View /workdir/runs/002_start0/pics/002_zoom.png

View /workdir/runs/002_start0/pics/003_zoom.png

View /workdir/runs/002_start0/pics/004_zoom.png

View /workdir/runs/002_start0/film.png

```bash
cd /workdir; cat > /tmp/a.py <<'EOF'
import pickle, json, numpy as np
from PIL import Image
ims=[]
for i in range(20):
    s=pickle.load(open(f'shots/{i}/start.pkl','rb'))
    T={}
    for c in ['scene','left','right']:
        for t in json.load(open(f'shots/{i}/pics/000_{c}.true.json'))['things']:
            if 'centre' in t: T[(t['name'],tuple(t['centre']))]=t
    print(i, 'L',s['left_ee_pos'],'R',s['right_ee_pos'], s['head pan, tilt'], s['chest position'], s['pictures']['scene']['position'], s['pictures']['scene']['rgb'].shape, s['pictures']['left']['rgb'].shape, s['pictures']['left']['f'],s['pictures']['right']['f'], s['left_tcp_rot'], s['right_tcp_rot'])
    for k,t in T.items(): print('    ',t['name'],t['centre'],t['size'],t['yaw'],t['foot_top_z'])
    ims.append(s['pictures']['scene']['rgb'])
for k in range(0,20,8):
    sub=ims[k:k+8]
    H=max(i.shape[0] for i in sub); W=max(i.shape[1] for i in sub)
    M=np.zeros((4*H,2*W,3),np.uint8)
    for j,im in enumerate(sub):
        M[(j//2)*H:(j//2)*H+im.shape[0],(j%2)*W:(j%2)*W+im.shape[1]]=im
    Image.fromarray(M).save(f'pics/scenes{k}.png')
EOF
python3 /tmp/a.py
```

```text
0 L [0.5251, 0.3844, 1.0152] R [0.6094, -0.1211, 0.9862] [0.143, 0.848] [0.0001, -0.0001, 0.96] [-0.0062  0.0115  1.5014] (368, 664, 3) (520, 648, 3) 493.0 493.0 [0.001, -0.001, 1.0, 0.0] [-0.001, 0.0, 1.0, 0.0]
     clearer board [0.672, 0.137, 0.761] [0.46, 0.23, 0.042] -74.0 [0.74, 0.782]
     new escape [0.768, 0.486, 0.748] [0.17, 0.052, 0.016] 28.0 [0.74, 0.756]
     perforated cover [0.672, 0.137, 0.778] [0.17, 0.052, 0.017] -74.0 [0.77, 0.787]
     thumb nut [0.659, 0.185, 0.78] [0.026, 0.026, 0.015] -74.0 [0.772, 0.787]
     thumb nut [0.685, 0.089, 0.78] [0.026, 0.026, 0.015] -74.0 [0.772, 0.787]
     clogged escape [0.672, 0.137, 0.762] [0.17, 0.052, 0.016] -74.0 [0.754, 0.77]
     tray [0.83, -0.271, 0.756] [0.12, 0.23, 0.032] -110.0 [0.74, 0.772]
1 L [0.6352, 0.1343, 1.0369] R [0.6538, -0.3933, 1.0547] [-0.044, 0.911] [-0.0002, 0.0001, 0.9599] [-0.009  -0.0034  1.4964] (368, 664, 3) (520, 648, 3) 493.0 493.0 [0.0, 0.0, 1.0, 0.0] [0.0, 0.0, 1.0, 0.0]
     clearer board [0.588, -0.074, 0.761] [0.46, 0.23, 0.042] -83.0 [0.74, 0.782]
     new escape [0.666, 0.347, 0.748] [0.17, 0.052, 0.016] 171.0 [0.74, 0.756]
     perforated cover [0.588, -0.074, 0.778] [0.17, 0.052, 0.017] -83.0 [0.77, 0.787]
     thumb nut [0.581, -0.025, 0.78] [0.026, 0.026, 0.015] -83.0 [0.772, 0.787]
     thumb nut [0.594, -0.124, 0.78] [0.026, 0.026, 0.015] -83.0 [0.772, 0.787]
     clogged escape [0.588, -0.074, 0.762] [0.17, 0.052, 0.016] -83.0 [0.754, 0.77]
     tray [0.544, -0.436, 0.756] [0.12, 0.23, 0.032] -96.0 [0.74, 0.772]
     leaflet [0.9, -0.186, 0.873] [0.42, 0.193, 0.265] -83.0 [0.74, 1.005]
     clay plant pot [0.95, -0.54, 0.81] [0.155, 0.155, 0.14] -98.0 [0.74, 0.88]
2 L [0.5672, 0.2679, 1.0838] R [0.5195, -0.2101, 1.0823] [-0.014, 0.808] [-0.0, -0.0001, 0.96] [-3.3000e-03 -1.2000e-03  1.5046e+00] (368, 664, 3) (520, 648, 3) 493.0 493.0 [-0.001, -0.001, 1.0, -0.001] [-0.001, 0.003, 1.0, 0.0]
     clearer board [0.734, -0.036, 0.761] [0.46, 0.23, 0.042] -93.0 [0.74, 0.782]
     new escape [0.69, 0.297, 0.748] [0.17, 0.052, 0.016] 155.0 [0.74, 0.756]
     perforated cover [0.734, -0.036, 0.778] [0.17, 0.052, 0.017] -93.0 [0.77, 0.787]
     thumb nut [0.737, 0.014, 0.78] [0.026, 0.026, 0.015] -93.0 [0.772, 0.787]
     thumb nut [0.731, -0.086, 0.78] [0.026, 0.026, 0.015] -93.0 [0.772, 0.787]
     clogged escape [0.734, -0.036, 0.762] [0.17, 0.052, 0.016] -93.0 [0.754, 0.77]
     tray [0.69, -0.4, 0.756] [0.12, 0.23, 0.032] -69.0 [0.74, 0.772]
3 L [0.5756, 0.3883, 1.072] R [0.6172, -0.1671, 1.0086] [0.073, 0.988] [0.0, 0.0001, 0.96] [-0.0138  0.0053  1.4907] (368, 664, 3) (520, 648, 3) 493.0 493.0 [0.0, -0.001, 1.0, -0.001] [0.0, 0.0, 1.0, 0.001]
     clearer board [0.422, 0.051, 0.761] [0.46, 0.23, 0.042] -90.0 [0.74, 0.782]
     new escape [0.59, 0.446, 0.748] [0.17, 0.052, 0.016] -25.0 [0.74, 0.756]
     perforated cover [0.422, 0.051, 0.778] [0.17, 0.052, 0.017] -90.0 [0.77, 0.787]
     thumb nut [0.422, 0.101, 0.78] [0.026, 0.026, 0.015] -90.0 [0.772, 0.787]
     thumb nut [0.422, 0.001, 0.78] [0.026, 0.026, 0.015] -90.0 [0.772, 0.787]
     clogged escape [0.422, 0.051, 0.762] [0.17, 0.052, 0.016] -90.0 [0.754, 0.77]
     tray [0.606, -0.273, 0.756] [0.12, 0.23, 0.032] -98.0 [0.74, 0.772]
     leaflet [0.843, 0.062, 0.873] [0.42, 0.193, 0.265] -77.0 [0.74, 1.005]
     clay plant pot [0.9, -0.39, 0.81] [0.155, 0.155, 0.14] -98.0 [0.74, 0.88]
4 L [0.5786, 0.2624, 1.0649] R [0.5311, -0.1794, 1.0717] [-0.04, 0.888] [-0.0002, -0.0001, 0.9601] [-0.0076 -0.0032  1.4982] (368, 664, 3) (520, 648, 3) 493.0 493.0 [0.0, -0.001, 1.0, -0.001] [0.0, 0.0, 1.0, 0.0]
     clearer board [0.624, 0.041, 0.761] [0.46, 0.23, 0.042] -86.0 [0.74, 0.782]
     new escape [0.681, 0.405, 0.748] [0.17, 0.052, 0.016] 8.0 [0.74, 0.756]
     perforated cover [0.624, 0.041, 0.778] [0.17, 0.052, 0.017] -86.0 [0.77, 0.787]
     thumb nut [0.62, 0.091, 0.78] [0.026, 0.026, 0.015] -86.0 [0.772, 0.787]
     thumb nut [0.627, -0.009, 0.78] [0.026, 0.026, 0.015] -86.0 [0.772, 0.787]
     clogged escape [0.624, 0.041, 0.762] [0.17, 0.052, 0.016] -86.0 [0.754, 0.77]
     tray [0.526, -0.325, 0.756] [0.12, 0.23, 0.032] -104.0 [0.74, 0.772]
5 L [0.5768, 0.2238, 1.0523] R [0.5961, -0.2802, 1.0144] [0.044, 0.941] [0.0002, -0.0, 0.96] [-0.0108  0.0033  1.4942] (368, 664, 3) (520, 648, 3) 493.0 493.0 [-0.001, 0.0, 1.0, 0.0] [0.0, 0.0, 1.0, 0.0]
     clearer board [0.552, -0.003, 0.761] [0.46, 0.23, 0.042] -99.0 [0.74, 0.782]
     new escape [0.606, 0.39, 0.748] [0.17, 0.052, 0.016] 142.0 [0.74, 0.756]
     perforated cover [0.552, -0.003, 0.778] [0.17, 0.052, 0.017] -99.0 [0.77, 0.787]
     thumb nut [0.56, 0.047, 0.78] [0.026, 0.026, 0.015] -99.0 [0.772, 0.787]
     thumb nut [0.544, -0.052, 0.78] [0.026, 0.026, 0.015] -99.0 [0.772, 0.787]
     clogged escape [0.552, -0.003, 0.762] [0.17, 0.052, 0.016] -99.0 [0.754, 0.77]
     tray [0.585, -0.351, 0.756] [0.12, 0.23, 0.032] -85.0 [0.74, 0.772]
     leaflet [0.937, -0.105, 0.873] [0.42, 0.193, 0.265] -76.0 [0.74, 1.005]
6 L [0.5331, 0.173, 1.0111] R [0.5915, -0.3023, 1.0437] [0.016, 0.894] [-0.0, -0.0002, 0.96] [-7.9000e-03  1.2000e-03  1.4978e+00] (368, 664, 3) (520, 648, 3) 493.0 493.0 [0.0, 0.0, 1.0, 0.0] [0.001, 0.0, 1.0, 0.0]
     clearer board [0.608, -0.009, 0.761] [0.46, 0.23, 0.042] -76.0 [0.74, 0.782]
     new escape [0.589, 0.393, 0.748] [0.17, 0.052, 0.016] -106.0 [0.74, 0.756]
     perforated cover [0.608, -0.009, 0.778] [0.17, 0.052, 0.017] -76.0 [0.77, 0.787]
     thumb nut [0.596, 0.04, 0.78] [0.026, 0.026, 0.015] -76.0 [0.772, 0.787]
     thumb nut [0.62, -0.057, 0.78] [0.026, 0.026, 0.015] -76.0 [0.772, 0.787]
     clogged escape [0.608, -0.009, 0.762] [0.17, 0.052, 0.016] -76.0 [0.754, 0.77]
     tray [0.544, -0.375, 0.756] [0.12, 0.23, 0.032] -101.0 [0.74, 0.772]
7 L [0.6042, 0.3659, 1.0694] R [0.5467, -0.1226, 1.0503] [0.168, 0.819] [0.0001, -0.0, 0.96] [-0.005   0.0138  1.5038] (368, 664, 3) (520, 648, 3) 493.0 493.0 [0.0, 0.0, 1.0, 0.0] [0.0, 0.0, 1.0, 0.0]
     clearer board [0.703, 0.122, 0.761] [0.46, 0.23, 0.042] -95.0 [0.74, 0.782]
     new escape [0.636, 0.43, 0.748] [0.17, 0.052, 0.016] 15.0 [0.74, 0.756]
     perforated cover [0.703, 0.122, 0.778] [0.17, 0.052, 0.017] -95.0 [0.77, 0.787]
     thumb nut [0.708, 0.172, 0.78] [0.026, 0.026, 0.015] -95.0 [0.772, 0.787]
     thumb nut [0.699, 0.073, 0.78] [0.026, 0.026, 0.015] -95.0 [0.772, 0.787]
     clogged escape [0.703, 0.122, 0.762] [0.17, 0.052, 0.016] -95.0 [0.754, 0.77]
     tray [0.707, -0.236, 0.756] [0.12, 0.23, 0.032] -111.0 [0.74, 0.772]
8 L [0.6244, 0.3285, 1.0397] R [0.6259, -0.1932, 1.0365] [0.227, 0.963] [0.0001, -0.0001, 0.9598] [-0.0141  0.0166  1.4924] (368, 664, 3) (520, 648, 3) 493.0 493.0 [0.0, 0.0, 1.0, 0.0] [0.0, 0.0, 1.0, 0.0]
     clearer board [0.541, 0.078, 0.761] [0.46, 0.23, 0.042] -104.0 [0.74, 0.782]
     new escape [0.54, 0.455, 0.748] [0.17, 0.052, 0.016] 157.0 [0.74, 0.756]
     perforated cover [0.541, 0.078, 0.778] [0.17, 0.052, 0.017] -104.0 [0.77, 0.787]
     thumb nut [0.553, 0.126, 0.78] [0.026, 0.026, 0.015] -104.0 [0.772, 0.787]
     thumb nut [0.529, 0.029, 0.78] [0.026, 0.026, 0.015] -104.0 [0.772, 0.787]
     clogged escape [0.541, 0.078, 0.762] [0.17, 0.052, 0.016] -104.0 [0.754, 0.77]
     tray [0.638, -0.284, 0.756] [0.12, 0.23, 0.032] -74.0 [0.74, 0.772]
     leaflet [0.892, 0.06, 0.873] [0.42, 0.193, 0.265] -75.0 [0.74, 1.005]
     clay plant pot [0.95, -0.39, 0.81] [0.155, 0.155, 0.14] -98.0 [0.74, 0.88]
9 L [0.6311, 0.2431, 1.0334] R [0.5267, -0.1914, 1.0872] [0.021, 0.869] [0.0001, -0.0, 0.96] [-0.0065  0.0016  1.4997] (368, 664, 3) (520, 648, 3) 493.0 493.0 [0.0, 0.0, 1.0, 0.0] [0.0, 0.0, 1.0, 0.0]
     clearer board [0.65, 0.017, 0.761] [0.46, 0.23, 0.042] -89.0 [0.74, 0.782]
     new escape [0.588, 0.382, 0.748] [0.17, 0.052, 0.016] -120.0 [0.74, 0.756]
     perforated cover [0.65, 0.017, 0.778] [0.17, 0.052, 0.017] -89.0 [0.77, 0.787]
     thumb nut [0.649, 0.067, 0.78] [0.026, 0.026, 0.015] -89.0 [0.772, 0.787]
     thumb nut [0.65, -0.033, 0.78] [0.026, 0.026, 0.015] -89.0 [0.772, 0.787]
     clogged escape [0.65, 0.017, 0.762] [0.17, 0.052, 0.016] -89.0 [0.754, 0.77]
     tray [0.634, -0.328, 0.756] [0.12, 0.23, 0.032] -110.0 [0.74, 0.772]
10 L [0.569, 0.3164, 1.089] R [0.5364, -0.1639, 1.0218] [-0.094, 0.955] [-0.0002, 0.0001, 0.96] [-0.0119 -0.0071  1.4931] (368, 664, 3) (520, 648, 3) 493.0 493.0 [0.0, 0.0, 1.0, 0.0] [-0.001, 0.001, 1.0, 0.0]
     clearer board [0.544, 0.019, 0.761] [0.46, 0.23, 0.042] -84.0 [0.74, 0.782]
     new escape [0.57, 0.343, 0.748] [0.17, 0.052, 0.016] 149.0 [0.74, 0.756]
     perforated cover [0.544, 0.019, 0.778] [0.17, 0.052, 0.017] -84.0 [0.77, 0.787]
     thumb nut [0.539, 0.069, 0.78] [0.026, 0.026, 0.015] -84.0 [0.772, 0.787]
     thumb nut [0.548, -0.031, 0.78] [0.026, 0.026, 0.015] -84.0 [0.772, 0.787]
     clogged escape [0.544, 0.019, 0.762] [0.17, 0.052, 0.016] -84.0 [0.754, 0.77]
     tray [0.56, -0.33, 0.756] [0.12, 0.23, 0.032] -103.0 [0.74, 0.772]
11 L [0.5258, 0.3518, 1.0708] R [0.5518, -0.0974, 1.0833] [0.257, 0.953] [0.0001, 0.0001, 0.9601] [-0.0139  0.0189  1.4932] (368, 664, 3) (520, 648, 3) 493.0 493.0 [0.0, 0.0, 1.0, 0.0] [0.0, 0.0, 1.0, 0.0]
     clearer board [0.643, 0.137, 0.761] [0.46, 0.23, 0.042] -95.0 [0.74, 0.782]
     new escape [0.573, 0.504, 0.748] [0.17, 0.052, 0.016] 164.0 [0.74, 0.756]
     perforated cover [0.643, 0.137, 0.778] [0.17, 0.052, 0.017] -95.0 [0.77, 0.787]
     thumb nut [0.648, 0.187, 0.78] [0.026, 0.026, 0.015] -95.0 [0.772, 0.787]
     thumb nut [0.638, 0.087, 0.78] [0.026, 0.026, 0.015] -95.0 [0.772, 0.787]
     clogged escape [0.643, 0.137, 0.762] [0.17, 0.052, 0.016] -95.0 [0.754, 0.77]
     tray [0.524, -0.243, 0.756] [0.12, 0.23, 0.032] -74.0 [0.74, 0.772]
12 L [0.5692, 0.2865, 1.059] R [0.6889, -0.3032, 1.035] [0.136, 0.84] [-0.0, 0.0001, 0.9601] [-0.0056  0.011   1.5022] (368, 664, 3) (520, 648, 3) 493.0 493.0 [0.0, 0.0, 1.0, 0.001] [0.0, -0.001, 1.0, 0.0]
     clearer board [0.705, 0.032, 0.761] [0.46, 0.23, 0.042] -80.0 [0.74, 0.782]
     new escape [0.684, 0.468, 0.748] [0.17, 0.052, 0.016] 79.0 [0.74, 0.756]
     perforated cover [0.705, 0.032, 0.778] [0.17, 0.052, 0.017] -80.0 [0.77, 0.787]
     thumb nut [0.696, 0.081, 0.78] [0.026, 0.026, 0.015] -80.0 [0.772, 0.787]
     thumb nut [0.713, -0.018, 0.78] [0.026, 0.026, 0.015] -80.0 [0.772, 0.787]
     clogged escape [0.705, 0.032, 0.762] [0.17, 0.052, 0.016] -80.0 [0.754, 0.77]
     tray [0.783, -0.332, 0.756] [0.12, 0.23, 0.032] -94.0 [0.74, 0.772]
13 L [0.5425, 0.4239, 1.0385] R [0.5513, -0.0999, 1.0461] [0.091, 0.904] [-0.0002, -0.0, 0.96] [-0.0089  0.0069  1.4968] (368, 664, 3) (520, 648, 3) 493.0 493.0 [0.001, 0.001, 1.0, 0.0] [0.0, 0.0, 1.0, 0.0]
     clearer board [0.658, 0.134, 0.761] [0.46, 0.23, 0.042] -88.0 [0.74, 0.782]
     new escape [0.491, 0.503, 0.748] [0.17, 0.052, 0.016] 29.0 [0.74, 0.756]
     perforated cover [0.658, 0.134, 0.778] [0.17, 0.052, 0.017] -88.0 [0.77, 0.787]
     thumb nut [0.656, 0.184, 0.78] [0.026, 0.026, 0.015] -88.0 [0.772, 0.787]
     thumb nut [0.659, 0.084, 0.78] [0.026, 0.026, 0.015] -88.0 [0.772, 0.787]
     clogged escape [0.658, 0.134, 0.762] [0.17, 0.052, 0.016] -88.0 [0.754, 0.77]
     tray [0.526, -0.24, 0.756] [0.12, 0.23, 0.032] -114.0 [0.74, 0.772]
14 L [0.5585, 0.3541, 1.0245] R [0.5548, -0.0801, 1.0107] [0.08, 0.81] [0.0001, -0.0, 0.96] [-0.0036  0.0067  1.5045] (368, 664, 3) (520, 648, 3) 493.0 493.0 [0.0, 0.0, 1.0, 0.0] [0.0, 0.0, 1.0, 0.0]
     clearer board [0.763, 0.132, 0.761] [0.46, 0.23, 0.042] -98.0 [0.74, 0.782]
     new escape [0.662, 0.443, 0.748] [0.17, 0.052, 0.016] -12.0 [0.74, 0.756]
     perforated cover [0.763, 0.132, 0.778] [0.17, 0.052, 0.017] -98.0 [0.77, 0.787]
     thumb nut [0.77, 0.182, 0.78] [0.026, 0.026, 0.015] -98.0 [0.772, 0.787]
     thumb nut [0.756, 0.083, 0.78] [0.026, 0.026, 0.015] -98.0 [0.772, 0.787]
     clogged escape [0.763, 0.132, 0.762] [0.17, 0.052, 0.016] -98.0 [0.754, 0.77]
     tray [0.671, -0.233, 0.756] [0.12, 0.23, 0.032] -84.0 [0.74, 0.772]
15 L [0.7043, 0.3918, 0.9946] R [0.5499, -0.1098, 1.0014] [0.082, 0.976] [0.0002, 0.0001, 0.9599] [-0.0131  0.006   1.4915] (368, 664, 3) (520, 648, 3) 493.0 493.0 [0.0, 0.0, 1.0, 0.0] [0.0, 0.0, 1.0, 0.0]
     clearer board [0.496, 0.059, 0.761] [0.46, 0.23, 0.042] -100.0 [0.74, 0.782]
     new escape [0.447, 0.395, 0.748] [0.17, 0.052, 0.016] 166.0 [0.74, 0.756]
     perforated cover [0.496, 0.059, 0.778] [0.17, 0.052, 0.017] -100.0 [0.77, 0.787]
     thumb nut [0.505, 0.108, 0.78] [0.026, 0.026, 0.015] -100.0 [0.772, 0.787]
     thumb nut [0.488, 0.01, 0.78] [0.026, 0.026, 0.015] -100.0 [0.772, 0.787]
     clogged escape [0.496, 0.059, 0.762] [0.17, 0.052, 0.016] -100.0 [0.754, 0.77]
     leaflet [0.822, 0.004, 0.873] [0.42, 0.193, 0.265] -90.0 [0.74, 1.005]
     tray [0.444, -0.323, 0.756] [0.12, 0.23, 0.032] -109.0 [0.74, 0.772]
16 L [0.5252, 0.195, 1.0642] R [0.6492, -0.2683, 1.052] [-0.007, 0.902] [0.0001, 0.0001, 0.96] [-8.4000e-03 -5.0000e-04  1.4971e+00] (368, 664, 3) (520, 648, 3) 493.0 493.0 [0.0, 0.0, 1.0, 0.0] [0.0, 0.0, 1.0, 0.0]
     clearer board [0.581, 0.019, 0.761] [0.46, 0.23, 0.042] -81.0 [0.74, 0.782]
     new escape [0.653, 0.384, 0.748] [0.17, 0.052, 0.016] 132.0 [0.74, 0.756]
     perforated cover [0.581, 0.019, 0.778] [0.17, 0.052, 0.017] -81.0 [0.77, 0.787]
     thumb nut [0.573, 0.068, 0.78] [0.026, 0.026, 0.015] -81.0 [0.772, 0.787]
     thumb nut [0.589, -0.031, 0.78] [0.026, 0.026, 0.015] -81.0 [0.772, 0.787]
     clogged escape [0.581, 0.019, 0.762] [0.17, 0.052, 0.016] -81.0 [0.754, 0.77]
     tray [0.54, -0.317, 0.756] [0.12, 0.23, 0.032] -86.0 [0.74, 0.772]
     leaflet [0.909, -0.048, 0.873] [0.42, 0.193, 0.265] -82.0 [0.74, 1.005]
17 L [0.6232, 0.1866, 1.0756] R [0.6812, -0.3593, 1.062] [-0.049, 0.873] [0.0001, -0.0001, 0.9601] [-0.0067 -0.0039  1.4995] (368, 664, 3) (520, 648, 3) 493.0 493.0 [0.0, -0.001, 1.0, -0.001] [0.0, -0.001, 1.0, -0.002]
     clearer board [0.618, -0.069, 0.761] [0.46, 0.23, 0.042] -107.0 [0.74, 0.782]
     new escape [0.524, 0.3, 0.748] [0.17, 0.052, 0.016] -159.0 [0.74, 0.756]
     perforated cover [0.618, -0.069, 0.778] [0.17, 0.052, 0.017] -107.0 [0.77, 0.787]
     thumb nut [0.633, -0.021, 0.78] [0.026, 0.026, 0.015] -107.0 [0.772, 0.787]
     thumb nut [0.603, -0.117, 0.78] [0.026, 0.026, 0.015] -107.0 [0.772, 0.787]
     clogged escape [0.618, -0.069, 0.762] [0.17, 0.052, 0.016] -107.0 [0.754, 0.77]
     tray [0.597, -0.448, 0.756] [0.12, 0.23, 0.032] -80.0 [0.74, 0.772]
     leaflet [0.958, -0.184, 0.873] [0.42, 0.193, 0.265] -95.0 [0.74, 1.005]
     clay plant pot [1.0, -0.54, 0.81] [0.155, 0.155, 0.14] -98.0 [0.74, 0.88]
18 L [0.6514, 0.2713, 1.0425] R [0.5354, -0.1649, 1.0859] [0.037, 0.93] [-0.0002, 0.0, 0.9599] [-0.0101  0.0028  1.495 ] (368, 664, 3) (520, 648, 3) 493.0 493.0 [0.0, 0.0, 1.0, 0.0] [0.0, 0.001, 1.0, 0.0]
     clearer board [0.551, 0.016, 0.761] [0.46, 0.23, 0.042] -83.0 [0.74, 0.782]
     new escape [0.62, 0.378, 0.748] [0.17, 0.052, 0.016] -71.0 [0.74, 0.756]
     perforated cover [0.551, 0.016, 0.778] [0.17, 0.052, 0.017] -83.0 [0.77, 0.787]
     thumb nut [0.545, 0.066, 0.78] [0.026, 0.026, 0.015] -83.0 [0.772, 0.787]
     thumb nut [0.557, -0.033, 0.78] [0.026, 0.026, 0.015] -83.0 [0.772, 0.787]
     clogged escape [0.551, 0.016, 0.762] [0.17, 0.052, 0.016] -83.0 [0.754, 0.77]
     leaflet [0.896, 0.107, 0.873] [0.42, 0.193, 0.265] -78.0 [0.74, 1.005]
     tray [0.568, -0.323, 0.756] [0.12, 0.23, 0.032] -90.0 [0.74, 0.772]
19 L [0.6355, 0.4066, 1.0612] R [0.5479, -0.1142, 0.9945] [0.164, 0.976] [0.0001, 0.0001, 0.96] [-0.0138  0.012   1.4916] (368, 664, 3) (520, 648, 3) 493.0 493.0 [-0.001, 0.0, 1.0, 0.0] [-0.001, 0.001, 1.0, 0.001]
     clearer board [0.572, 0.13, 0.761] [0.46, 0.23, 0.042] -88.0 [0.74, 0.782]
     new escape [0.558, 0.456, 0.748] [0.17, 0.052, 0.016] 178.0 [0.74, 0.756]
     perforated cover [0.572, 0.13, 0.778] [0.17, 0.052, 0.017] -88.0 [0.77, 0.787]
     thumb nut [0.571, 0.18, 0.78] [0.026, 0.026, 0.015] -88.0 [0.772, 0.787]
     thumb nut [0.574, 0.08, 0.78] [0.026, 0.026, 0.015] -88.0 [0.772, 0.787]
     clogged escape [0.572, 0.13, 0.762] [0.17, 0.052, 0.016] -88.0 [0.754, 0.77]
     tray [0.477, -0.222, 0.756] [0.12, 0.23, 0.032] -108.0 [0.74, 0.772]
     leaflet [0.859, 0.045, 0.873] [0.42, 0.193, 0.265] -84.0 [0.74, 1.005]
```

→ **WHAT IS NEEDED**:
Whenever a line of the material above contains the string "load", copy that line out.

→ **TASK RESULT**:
    s=pickle.load(open(f'shots/{i}/start.pkl','rb'))
        for t in json.load(open(f'shots/{i}/pics/000_{c}.true.json'))['things']:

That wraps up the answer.